In recent weeks, Google has announced a series of services aimed at moving those workloads to Google Cloud without change through a series of services, and that is part what they are highlighting at the "on-air" edition of Google NEXT this week. Headlining is the announcement of general availability of Google Cloud VMware Engine, part of a VMware partner strategy that was first disclosed last summer. It's based on running VMware's Software-Defined Data Center (SDCC) that leverages the recently acquired CloudSimple VMware migration environment.

The Google/VMware engine is a GCP-native managed implementation of the SDDC stack, including vSphere, vSAN, NSX-T, and HCX in its own dedicated environment. It means that you can take your existing VMware environment and have it natively managed in Google Cloud, on Google Cloud infrastructure, without having to convert your VMs into containers. Of course, an added attraction once you've moved workloads there is ready access to GCP's own services such as BigQuery.

As noted, Google is not the first to get there. Back in 2016, AWS planted its stake in the ground with its VMware partnership that has since resulted in the release of a number of offerings encompassing a VMware-managed SDDC service in the AWS public cloud, an edition of that running in AWS's Outposts hybrid cloud platform, and even a VMware offering for running AWS RDS (MySQL and PostgreSQL) services managed jointly by VMware and AWS, on commodity (not AWS) hardware, on the customer's premises. Google maintains that it is playing leapfrog – maybe they weren't the first, but for now they offer nodes with more memory and storage access across all hyperscalers (another term for scale-out cloud infrastructure).

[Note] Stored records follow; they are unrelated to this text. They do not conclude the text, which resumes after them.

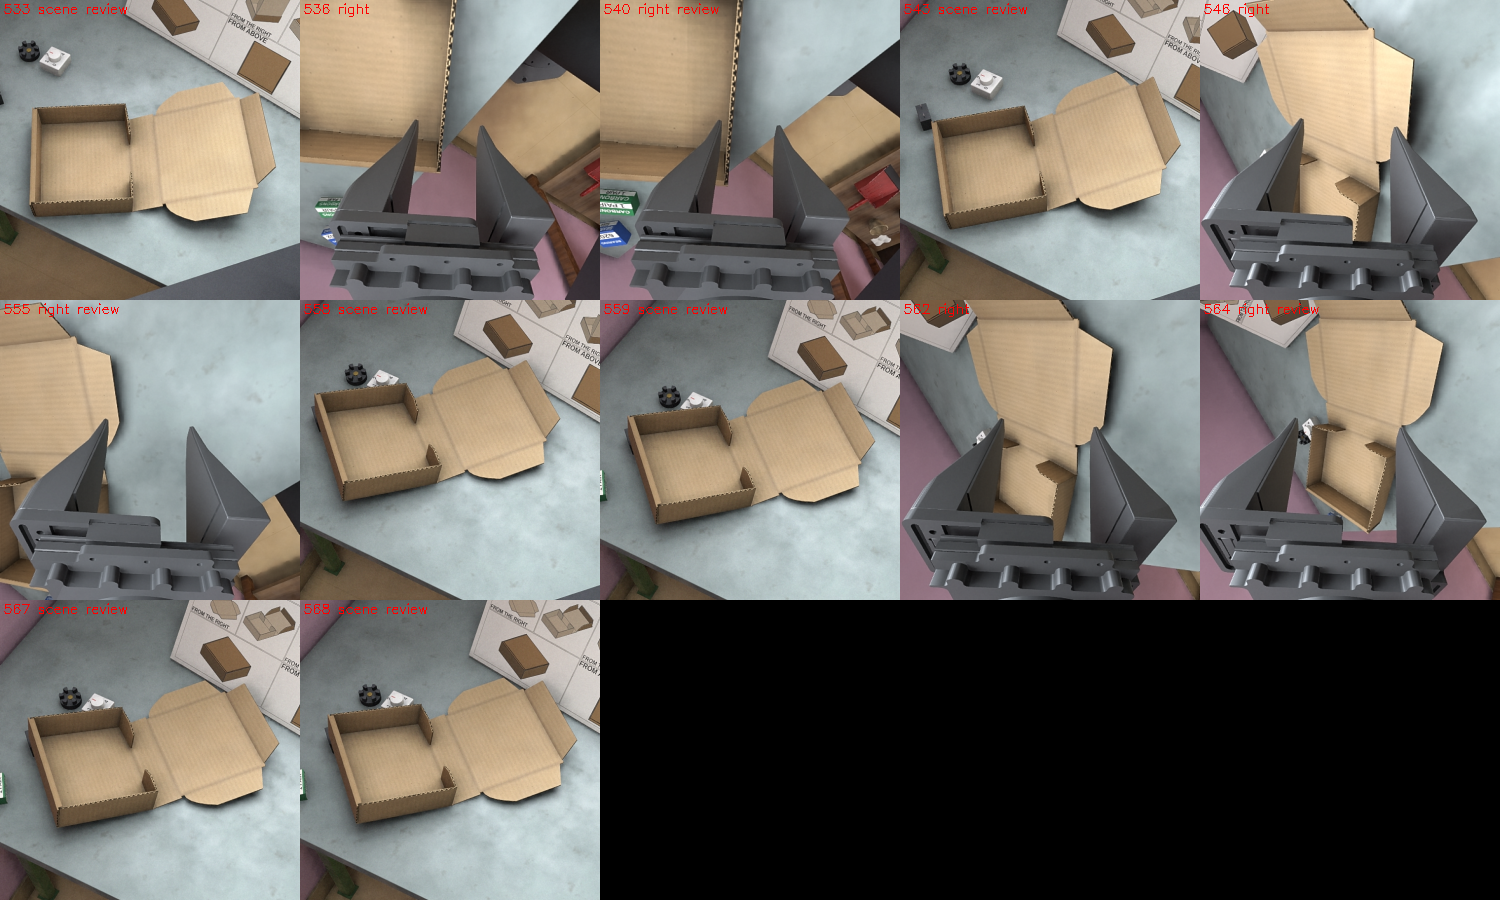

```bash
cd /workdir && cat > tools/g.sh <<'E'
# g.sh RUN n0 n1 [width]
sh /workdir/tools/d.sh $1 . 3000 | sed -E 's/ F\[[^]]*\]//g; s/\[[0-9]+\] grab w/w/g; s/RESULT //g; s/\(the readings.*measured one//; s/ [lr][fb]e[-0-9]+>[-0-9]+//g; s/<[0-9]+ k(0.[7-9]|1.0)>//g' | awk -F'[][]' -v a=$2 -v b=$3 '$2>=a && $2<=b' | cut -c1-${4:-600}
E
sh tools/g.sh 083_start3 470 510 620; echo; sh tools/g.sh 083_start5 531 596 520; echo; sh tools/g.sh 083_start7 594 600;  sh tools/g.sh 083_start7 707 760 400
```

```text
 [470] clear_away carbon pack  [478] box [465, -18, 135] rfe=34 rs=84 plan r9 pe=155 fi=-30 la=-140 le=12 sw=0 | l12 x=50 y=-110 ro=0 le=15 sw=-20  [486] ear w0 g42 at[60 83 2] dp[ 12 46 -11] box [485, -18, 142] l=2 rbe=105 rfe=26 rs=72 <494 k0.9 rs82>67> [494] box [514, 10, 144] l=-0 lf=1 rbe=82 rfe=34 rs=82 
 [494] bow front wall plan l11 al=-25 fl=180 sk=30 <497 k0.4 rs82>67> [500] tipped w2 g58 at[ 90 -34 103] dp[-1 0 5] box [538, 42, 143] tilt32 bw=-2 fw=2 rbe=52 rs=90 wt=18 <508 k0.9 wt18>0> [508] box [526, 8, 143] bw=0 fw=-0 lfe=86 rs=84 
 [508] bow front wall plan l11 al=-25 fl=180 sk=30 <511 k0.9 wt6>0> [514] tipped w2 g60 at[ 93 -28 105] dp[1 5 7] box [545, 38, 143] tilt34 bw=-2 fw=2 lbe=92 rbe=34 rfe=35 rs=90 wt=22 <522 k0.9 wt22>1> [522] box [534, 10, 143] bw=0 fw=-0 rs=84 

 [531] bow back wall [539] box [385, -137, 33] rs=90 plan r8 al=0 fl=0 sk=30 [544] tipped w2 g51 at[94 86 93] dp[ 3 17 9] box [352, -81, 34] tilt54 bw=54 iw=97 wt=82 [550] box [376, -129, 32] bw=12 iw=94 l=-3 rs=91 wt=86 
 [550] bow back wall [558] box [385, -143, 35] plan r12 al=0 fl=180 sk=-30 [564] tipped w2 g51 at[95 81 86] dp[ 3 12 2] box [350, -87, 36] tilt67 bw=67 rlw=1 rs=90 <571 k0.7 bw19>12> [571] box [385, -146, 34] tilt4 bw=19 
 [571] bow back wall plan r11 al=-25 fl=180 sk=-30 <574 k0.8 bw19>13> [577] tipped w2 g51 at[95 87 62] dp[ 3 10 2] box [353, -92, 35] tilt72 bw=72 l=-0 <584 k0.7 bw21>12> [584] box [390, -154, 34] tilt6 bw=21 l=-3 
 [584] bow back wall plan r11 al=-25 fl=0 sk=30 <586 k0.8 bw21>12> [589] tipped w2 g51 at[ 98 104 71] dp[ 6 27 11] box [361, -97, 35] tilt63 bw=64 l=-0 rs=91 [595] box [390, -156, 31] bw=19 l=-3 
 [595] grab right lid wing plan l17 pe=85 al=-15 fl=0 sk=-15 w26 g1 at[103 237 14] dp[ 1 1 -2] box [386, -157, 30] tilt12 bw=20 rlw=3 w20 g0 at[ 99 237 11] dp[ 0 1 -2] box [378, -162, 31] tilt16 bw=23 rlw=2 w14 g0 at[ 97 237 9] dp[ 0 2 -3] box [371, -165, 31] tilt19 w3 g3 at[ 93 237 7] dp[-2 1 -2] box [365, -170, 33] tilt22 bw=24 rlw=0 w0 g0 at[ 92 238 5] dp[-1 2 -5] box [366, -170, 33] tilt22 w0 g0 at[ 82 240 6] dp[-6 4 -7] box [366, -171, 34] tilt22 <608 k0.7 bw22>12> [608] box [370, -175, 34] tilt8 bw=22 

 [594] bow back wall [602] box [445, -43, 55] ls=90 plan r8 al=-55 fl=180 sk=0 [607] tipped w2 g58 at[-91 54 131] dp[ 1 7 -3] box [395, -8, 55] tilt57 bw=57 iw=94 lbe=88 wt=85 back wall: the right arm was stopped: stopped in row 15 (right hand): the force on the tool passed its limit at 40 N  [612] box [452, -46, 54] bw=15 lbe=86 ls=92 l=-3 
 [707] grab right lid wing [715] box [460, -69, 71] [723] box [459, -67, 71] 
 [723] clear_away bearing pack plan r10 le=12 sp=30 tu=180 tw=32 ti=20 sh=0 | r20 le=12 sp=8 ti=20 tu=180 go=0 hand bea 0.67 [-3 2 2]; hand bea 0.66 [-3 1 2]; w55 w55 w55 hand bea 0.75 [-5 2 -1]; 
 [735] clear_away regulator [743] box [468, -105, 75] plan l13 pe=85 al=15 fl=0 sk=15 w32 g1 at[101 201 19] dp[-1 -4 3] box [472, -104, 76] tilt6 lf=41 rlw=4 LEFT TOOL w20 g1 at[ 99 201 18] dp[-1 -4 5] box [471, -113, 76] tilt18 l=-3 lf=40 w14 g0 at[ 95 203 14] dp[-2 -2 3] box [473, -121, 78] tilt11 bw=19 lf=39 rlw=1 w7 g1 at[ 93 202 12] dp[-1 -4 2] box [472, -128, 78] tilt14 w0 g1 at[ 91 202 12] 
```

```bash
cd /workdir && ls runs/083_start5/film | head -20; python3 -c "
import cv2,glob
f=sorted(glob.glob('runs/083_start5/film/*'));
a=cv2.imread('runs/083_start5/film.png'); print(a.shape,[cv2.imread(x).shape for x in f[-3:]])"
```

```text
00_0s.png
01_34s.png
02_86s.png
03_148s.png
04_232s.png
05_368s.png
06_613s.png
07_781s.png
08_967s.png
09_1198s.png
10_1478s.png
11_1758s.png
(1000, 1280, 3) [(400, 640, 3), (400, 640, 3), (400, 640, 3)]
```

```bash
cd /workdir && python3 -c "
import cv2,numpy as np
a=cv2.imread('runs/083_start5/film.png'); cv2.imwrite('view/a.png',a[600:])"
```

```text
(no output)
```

In related announcements, Google Cloud is announcing bare metal instances for Oracle database, which is now generally available in five regions. Formerly president of Oracle, it would be tempting to characterize this as Kurian's grudge match. Regardless, the overriding strategy of the bare metal Oracle offering is the same as with VMware: meet customers where they are.

The similarity between GCP's bare metal Oracle service and the VMware engine extends to the fact that both services are abstracted from the way most GCP services are run – but there are subtle differences. The VMware engine runs on common compute in GCP, but a separate control plane, whereas with the bare metal Oracle service, it's the reverse.

As the name implies, the Oracle service is bare metal, meaning it is not virtualized or multi-tenanted with other GCP services. It is aimed at enterprises running Oracle databases that also want the operational simplification of having a cloud provider manage all the housekeeping, deployment, and perimeter security. There are parallels with AWS's RDS implementations of Oracle, which Amazon also manages, but the difference here is provision of a single-tenanted, dedicated instance. The obvious competition is with Oracle Public Cloud, which differentiates by offering the most recent releases of the Oracle database and the autonomous database.

Rounding out the announcements, GCP is making several announcements related to certifications for SAP HANA and SAP application workloads. They include larger scale-up instances for SAP HANA databases, with up to 6 TBytes for OLAP and 12 TBytes for OLTP. For now, GCP's upper limits are dwarfed by those of AWS, which offers scale-up instances for 18 TBytes for OLAP (analytics) and 24 TBytes for OLTP. Nonetheless, treat this announcement as Google's opening shot. SAP itself has been spreading the wealth, with its Embrace program for S/4HANA with Azure. For GCP, SAP recently announced that its data center in Frankfurt would run on Google Cloud.

And while we're talking about SAP, Google is also announcing a "Cloud Acceleration Program" with leading integrators such as Deloitte and Accenture for developing jumpstart migration templates for moving classic SAP applications to Google Cloud.